27 March 2010

She's set free...

Nokuphiwa passed away on Tuesday. She was so young, so clever, so in love with school and her family, so inspiring, so filled with compassion. She was so many things; the only one that mattered in the end was that she was so sick.

Its 6:30 am on Saturday and instead of serenely swimming amid my sheets I find myself wide awake. Sitting here thinking pointless questions that always begin with the futile ‘what if?’

Senseless and unrealistic they invade my thoughts.
What if I had gone to visit Nokuphiwa the Monday we returned or the Tuesday after I worked?
What if I had insisted on her getting more medicine or more oxygen?
What if while biding her time she was scared?
What if she was lonely?
What if I decided not to go for a run and instead went to comfort her?
Even though it was only two days I know that I comforted her while I was able. I eased her tension and fears, made her forget about her unhealthy body and provided her with friendship.

But deep down, somewhere in the midst of my own healthy organs is a space I did not even know existed. It is the place where my tears get choked back and where my heart is so constricted it skips a beat. This is the place that feels the weight of sadness as though it was tangible. This is the place I ache.

I ache for Nokuphiwa, Kim, Tangiwe, Mandelinkosi and Lindiwe who have already lost their lives. I ache for all my patients who are still struggling, for those who I have yet to meet and for the families and friends whose lives get turned upside down. I ache for the hurt and sadness that assaults the patients that I see every day. These patients who have become my friends.

I ache for the small children who sat beside me at Nokuphiwas memorial service Friday. Their faces so strewn with tears and their bodies so full of despair that it seeped out of them. As I sat in her school yard, in one of her school chairs and watched her teachers, classmates, friends and family speak I couldn’t help but feel privileged to have known her.

Her best friend gave me the piece of paper that had what she read on it:

Oh Kuya!
Kuya uinuku
Vuamthatha Ngempela
Udade Wethu

Kukhalwa Ngapha
Nangapha imicamelo!
Igwele izinyembezi
Ngenwa Yakho kuya
Kepho owunazwelo
Uwungmahloni

Ushiye icinhliciyo zethu ubuhlungu singabayundi
Kubuhlungu kuthisha besikcle ebekade bekonye ngwe
Kubuhlungu emndenini owushiquile

Hamba Kahle Nokuphiwa

Ubuyintombi ezintombini
Ubuyiphawe lamaghuwe
Kepho izinhlungu zikudlile

Ubuyikhokonke kithina
Siyohlezi Sikuthanda!
Siyohlezi Sikukhumbula!

Ulale ngocolo
Lalu Ngkuthula magatsheni omuhle
Usikhumule kwelizayo!

In just two days, the first at the Respite which I have already written about and the second the day after when I visited her in the hospital she changed my life. She provided me with friendship and love. She let me see through her eyes to the fragility of life and also to the beauty of life.

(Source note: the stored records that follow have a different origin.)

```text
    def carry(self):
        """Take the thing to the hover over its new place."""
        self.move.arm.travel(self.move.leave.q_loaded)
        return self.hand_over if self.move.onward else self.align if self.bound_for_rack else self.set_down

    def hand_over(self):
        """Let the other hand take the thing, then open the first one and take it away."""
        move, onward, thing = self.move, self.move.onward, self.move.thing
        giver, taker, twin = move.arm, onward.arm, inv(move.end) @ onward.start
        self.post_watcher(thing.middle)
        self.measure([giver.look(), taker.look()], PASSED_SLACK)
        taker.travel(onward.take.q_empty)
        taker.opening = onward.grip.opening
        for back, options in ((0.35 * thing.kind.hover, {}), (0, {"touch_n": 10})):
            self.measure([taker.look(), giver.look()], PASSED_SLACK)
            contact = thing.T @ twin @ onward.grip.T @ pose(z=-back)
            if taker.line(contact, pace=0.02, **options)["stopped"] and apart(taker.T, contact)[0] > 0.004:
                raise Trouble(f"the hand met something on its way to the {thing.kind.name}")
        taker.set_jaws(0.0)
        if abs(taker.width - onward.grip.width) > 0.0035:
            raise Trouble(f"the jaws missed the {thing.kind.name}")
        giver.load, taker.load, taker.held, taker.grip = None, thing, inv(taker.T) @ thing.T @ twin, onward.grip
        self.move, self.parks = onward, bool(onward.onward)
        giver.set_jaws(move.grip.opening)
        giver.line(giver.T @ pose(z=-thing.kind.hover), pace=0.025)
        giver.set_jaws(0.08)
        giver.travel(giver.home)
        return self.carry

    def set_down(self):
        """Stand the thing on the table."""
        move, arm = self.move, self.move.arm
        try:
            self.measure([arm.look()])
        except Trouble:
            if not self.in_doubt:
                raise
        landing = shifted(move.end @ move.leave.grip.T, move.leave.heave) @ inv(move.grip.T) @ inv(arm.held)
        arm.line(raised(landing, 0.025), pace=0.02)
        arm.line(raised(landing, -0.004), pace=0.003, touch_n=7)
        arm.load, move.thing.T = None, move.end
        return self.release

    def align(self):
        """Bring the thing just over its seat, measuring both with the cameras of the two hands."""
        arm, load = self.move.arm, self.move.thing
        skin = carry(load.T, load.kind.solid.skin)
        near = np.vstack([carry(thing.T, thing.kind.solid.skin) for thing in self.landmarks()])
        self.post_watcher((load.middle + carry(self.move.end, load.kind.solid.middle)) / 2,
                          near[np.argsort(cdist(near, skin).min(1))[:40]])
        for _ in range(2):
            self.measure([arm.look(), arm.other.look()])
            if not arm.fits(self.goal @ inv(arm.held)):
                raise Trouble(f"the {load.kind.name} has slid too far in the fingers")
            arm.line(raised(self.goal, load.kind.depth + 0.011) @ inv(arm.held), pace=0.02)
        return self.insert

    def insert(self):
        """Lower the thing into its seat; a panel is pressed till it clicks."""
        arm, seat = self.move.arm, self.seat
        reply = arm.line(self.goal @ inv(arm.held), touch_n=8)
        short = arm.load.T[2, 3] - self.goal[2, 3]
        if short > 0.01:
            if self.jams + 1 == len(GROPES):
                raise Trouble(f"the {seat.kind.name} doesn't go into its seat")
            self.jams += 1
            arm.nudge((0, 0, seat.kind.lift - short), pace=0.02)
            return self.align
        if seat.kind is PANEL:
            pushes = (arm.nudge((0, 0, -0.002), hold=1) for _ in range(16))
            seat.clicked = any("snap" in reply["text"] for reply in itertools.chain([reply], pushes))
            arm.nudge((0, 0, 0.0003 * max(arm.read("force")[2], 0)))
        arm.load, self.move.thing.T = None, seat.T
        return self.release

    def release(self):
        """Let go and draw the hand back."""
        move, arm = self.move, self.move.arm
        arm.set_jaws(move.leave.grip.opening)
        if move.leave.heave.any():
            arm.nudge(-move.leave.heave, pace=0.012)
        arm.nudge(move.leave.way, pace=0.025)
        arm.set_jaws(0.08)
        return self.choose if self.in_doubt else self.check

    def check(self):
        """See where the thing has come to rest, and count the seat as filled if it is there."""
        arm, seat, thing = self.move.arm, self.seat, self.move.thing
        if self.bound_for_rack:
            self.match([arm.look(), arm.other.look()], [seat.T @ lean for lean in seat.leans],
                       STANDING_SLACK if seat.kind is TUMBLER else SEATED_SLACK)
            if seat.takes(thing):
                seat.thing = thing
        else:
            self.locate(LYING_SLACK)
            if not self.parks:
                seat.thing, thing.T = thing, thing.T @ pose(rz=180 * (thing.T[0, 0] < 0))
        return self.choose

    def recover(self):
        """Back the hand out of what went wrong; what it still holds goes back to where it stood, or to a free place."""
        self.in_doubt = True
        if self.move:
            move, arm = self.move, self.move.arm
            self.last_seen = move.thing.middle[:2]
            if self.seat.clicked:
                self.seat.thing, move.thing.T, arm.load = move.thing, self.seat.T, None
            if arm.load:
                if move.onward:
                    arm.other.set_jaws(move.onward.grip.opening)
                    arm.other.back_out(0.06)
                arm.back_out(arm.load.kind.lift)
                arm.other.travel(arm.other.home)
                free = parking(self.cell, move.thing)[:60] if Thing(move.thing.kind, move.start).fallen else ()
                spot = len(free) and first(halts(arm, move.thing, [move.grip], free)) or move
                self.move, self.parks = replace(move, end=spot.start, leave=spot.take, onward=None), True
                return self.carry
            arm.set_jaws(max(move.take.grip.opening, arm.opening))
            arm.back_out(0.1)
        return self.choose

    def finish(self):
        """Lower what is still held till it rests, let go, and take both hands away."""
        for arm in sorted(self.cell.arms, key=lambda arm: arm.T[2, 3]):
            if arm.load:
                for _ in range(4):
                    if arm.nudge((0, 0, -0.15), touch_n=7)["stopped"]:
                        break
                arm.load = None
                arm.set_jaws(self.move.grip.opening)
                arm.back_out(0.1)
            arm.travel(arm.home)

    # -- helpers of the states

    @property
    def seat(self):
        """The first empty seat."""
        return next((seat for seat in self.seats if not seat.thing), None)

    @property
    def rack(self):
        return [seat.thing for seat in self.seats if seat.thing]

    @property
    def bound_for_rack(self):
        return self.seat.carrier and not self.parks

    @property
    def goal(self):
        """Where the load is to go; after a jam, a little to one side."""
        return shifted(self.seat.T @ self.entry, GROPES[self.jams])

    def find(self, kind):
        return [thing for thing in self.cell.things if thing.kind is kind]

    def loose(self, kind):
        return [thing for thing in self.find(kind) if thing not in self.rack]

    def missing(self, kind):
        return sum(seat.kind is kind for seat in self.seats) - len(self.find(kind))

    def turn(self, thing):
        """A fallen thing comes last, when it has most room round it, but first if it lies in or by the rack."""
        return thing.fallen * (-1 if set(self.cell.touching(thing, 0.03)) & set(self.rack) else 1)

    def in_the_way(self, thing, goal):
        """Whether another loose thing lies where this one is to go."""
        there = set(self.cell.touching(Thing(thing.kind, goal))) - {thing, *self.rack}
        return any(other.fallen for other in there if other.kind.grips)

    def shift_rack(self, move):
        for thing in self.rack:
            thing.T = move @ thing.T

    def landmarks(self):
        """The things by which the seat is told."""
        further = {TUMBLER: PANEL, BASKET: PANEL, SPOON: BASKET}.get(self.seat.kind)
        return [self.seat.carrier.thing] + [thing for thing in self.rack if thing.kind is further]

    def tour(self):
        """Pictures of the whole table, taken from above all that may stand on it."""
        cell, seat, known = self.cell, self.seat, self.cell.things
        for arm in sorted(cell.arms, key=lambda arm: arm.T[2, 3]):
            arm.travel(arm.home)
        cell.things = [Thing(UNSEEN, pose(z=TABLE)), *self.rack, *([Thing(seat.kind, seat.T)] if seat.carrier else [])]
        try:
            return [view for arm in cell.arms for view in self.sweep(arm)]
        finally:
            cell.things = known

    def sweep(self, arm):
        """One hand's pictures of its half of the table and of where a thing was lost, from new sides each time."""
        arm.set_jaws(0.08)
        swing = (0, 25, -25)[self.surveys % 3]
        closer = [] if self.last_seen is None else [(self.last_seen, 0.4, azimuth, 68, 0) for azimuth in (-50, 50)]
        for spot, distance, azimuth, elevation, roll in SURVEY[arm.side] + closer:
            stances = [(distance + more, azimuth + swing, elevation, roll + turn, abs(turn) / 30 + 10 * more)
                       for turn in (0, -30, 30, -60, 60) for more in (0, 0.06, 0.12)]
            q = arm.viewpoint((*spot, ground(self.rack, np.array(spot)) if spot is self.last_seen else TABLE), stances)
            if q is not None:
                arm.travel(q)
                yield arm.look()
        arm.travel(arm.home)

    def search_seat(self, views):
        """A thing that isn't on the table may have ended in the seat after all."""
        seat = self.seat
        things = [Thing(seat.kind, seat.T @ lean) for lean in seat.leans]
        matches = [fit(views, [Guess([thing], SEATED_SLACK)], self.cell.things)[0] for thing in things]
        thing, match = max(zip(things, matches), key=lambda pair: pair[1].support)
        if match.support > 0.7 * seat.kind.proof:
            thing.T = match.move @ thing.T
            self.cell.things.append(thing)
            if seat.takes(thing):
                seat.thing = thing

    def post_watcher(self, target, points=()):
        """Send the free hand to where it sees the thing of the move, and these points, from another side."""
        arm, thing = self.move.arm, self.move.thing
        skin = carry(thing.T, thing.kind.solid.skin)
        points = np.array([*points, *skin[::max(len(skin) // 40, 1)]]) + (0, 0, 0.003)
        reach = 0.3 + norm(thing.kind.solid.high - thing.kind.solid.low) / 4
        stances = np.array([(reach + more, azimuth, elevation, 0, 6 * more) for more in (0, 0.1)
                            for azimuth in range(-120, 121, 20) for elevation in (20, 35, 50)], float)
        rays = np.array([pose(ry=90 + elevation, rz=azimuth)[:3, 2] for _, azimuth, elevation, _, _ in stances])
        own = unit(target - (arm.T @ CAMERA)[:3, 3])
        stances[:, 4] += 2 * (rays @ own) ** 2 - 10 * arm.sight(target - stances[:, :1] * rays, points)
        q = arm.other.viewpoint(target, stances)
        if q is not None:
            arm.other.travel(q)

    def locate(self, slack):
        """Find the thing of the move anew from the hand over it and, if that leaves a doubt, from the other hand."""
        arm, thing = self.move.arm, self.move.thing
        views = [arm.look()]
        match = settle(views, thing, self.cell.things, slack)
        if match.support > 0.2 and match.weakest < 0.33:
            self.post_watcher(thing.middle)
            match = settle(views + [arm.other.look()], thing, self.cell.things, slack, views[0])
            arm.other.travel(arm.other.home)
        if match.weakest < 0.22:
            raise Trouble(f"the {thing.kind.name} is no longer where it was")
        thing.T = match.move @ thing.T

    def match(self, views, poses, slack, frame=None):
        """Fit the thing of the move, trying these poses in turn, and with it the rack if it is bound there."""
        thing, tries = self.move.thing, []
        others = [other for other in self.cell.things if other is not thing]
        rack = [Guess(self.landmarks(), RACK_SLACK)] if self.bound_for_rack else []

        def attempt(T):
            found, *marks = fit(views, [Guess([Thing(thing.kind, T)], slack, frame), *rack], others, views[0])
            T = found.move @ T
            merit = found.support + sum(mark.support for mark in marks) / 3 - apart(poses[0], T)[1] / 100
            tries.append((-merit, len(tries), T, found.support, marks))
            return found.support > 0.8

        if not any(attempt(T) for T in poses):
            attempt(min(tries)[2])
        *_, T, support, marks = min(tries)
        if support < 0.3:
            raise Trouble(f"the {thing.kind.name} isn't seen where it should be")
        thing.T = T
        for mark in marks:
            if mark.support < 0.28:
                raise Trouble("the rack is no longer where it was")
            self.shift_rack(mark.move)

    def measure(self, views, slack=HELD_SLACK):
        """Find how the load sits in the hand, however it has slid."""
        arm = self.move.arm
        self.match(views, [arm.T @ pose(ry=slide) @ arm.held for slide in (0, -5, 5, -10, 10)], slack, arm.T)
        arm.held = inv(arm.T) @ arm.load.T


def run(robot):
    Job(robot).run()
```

The second time I went to visit her she had been moved to a bed that had an oxygen tank attached to it. She opened her eyes as I took her hand in mine. She told me she accepted her sickness and was ready to see her family in heaven. I assured her that she was getting better and she looked and smiled. She closed her eyes and I rubbed her arm until she fell asleep. I kissed her forehead and whispered that I would be back on Monday to visit, but as I walked out of Ward 2 I knew deep down that, that would be the last time I saw her.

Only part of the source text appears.